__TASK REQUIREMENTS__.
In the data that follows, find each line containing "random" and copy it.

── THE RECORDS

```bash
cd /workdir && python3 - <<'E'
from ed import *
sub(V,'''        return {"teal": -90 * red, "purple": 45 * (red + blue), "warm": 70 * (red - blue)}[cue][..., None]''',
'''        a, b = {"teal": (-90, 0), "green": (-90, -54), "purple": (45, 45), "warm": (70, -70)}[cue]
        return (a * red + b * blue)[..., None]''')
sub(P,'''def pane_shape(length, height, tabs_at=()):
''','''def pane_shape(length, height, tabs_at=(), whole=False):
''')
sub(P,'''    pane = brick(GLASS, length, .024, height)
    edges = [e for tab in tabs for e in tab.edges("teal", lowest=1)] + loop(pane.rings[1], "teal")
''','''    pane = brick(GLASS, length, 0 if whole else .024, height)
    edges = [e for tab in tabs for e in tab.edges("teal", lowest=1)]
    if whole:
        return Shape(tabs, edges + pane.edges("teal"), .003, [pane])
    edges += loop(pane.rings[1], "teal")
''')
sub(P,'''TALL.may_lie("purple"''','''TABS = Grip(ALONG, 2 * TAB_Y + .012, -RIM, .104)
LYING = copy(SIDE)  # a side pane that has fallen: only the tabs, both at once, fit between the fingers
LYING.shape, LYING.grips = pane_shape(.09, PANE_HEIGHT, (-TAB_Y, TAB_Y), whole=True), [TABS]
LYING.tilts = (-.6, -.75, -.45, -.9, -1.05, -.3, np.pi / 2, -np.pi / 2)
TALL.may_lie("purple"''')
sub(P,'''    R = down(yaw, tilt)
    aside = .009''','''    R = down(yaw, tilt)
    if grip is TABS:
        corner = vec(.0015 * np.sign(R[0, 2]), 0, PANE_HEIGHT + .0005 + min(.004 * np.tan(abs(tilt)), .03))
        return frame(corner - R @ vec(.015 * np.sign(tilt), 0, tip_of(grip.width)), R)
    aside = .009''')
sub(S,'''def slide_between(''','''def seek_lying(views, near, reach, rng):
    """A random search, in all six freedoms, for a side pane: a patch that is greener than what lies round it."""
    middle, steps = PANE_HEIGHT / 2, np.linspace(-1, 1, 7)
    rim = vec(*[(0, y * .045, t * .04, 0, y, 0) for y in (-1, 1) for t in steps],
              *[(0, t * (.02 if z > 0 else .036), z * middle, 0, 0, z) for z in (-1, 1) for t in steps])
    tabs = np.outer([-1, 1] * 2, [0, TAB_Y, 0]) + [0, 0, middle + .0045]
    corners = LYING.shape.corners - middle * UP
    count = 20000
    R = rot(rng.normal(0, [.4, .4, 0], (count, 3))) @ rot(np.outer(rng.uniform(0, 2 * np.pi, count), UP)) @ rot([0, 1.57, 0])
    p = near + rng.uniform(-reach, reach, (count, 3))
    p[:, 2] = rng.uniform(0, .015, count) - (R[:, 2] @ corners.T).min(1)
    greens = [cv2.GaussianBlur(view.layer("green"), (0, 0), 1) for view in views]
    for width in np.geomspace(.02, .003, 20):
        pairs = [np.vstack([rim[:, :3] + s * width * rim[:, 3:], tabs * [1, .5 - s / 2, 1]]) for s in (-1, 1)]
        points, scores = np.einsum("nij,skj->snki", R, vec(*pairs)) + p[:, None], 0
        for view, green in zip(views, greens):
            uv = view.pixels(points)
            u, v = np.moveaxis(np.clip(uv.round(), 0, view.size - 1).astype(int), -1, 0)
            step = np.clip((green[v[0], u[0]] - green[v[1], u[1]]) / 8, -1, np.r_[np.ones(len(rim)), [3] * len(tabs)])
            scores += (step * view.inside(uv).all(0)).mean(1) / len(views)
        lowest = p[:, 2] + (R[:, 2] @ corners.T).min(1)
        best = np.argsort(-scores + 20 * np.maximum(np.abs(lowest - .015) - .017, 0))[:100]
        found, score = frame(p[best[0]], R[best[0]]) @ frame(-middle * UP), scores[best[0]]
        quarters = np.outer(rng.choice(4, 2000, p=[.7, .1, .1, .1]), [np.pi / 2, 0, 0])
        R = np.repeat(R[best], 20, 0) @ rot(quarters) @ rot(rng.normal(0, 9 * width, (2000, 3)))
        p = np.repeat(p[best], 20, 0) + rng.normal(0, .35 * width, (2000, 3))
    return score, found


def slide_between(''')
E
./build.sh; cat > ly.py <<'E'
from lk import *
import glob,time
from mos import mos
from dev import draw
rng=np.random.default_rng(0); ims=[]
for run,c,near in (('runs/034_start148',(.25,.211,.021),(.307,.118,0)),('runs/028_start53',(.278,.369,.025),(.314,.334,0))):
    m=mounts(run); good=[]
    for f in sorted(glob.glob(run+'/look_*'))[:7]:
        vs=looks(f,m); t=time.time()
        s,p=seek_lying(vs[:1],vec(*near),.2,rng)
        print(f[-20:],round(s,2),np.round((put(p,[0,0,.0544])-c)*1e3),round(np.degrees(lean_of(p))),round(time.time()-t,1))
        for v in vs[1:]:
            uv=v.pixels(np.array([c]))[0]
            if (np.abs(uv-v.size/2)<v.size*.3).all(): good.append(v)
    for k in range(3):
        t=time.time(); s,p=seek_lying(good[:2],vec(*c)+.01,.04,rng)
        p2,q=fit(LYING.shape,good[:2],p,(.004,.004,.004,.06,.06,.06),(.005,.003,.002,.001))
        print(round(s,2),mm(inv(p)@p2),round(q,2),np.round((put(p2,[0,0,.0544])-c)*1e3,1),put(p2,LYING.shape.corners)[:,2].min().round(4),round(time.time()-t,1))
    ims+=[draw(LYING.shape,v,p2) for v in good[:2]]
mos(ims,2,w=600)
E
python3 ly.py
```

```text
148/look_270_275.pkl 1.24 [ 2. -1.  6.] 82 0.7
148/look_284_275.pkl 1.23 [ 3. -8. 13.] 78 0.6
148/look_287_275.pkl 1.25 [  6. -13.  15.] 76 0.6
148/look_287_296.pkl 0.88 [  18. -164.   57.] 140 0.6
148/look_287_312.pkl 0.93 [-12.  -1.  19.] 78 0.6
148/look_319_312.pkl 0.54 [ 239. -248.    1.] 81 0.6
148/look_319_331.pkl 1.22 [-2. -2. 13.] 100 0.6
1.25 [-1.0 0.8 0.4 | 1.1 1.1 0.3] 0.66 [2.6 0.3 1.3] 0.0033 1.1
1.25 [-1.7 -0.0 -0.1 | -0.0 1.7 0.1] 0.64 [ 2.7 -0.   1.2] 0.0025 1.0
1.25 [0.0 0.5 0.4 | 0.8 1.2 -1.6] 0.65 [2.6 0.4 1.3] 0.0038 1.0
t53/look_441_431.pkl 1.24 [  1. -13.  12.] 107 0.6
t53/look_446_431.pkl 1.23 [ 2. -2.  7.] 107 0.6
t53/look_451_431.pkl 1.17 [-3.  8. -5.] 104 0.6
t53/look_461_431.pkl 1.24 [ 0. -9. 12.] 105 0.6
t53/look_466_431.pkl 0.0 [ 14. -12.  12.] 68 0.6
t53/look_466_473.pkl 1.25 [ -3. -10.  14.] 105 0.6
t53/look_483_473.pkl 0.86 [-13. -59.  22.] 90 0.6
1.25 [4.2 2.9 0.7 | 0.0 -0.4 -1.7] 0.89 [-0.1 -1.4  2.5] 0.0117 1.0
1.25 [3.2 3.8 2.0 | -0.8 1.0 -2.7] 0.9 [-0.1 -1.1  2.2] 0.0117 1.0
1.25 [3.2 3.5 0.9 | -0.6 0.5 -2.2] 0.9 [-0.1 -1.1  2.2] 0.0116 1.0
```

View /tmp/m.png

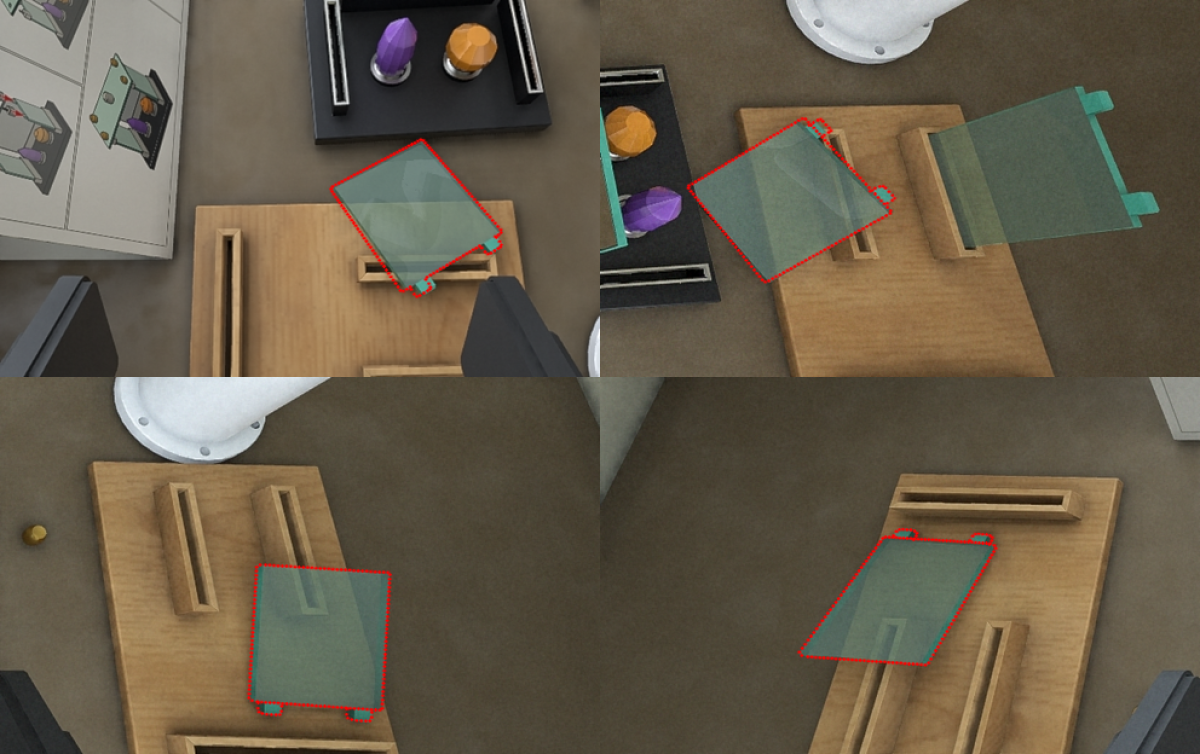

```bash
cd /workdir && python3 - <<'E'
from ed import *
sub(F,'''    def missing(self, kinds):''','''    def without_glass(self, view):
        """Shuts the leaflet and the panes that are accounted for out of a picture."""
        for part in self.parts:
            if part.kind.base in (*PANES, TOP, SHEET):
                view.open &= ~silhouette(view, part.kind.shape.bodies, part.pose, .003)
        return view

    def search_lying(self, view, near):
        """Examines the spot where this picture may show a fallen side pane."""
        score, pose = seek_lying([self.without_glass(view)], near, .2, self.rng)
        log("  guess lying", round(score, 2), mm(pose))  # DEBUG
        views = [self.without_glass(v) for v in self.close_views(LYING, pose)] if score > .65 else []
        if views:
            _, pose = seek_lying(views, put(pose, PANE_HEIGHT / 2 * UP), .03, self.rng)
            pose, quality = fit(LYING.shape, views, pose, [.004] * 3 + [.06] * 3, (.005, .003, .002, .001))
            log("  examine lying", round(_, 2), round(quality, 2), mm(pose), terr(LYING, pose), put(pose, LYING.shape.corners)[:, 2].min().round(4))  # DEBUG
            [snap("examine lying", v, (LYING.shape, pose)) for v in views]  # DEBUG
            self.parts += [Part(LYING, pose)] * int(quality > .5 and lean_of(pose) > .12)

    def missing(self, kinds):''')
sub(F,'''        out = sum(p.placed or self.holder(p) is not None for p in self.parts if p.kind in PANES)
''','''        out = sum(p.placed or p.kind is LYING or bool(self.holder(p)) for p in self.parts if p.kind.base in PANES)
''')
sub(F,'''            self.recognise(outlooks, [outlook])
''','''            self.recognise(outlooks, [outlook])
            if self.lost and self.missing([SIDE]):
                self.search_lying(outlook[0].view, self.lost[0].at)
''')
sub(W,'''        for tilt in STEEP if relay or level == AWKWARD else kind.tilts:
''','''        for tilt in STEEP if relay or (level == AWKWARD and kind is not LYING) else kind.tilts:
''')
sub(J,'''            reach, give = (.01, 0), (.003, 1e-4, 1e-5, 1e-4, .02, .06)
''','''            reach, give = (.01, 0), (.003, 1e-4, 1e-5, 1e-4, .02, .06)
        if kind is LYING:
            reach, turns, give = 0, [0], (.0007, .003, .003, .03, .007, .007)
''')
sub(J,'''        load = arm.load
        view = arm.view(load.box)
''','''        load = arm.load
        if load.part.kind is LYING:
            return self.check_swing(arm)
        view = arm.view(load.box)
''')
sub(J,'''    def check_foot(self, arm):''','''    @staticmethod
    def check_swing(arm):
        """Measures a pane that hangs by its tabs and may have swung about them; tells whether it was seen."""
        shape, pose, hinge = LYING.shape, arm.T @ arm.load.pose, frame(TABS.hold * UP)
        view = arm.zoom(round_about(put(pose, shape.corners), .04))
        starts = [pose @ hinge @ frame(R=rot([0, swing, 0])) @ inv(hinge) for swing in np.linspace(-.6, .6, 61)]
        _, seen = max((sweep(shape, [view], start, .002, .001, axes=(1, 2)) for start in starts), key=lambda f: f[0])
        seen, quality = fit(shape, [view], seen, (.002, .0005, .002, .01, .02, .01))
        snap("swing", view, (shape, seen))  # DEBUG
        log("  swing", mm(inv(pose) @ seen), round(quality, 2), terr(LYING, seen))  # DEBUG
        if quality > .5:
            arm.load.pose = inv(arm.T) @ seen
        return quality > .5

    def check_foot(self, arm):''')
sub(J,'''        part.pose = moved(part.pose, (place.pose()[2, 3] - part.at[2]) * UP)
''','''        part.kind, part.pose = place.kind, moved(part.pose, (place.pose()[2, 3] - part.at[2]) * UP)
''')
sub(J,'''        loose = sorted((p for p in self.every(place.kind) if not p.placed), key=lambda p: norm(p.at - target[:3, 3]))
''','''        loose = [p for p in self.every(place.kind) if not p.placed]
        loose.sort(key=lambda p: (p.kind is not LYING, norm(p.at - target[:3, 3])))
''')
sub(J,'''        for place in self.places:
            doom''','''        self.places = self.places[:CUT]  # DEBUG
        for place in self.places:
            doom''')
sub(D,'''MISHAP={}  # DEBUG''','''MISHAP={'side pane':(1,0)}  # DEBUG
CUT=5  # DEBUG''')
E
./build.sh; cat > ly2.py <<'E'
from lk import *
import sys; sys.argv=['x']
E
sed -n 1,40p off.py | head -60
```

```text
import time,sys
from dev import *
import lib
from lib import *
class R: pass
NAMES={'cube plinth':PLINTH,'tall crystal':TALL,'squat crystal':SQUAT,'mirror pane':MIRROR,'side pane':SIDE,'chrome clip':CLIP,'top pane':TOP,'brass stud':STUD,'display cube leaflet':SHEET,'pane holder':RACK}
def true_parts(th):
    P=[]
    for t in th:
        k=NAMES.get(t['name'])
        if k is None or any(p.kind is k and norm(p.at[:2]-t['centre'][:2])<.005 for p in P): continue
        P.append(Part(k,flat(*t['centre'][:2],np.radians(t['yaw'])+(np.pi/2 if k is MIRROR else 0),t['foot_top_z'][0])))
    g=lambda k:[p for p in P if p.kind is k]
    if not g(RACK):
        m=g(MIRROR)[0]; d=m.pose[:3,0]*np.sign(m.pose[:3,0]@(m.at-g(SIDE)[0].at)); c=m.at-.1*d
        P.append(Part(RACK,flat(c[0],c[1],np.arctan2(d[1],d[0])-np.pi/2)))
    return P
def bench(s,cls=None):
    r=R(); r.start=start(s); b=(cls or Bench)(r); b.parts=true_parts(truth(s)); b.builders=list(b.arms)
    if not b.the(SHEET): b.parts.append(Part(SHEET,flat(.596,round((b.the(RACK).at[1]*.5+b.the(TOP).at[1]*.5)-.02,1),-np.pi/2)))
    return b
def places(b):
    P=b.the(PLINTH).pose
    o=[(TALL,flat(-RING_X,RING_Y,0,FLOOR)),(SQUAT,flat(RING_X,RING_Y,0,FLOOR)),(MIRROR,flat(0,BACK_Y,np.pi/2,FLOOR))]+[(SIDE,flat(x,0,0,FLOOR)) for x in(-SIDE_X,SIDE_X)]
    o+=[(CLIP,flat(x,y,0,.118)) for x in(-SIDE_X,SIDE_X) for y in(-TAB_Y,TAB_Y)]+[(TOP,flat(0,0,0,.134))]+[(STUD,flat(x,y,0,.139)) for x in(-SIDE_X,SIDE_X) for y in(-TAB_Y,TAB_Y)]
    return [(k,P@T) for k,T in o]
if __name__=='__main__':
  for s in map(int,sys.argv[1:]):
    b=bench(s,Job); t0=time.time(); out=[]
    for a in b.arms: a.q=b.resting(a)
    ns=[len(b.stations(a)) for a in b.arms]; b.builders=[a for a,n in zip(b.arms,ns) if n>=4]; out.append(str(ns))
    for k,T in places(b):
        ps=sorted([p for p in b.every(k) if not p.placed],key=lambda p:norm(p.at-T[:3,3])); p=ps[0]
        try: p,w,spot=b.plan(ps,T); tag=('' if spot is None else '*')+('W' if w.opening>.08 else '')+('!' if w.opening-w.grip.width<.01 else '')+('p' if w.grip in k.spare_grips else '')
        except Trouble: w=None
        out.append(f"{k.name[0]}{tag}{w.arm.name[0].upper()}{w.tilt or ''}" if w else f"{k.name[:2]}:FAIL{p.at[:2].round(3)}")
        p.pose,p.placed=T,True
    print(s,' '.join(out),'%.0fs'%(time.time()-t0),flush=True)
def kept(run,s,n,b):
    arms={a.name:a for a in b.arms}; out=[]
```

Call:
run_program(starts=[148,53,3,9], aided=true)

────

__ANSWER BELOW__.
    """A random search, in all six freedoms, for a side pane: a patch that is greener than what lies round it."""
rng=np.random.default_rng(0); ims=[]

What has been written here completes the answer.